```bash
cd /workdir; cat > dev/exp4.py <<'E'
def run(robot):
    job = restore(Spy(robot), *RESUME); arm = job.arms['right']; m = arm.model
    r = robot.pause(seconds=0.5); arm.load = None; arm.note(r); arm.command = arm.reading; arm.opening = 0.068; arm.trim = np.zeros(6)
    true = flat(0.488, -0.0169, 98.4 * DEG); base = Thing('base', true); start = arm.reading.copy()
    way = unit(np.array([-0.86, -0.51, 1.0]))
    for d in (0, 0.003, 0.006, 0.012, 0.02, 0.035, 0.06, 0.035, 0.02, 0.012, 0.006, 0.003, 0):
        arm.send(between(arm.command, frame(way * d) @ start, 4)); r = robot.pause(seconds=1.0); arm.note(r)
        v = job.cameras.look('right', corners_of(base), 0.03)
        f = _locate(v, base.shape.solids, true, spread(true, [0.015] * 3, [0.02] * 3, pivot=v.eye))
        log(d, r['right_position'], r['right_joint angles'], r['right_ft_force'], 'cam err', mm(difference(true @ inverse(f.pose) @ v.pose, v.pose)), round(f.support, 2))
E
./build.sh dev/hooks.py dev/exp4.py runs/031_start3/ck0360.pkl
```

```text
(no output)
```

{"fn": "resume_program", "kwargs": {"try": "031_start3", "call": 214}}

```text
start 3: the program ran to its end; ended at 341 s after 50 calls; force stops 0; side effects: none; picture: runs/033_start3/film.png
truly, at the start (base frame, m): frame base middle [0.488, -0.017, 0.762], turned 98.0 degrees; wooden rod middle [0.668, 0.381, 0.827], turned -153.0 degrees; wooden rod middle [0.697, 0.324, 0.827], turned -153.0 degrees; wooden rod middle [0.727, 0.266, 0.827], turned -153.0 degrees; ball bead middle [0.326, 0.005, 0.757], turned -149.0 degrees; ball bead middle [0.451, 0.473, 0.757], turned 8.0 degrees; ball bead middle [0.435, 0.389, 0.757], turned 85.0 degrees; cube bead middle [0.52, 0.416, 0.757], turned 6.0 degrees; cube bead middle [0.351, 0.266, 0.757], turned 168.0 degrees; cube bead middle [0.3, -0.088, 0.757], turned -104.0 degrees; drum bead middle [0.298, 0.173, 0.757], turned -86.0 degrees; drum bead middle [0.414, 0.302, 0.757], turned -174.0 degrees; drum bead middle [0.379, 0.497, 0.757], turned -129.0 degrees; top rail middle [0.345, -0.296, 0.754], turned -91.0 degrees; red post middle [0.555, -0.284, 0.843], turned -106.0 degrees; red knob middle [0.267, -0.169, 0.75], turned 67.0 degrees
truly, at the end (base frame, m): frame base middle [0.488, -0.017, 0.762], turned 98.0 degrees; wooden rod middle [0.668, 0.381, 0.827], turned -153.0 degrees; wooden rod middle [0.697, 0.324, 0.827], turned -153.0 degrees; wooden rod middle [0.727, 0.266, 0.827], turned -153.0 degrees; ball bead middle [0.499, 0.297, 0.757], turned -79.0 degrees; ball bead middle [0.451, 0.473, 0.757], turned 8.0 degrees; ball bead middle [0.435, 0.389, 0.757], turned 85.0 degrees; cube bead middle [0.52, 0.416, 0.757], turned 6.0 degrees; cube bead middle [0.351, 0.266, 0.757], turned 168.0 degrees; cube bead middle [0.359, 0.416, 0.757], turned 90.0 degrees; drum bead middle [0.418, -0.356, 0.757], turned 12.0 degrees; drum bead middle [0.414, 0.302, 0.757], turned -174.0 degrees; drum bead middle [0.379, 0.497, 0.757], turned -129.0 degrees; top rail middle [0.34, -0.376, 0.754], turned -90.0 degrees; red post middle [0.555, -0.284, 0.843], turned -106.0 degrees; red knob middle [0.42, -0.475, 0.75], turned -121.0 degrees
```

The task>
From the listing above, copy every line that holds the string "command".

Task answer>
    r = robot.pause(seconds=0.5); arm.load = None; arm.note(r); arm.command = arm.reading; arm.opening = 0.068; arm.trim = np.zeros(6)
        arm.send(between(arm.command, frame(way * d) @ start, 4)); r = robot.pause(seconds=1.0); arm.note(r)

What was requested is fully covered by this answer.